Although, I am as mentioned, a complete wuss, I have, over the years, been in hospital many, many times having unspeakable things done to my ankles and feet. In my adult life I have never felt the need for anyone to come into the hospital with me. Just drop me off and I'll get on with it. I was about to discover that this was no longer a viable proposition. When asked how I was getting to the hospital for the upcoming CT scan I presumed I would ride my motorbike in, find a convenient parking space and wander up to the radiology department. This was greeted with cries of derision from all sides.
Cancer comes with a different set of rules, we have all watched a surfeit of television shows, films and even adverts where the patient is accompanied by hordes of relatives. I was not allowed to break this narrative, Helen, my other half, would accompany me and that was that. To be completely honest it was quite nice to have someone with me.

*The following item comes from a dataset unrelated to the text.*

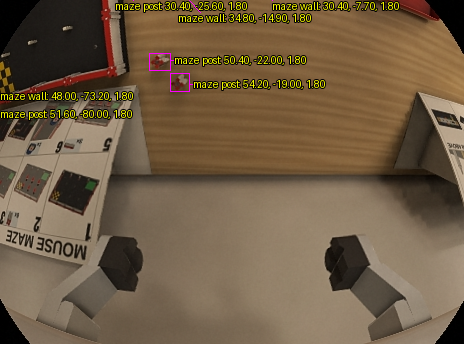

We made our way to the radiology department and sat down for the inevitable 5 hour wait, three minutes later a nurse called my name and I was marched away to another room for the torture to begin. The two radiologists had a combined age of about 20, I swear one of them hadn't yet left school.
I nervously explained about my unreasoning terror of CT scans and he calmly said, "That won't be happening today". However he still stuck a fucking great cannula in the back of my hand and I was ready for the off. There was a lot of humming and the bed ominously slid into the big donut. Some minutes later the disembodied voice said "Injecting now, don't move"
The pain was intense, the needle came out of my arm and blood spattered down over the side of the bed onto the floor...oh alright, I didn't feel a thing, it was a complete anticlimax, no warm sensation, no overly stimulated arsehole, nothing. A bit more humming and the bed slid backwards and forwards a couple of times and that was it.
I hopped off the bed and thanked the two teenagers and exited smartly, still no wiser as to what was possibly wrong with me, but another scary procedure had been ticked off the list.
Onwards and upwards I guess, just if I see a tunnel, definitely stay away from the light.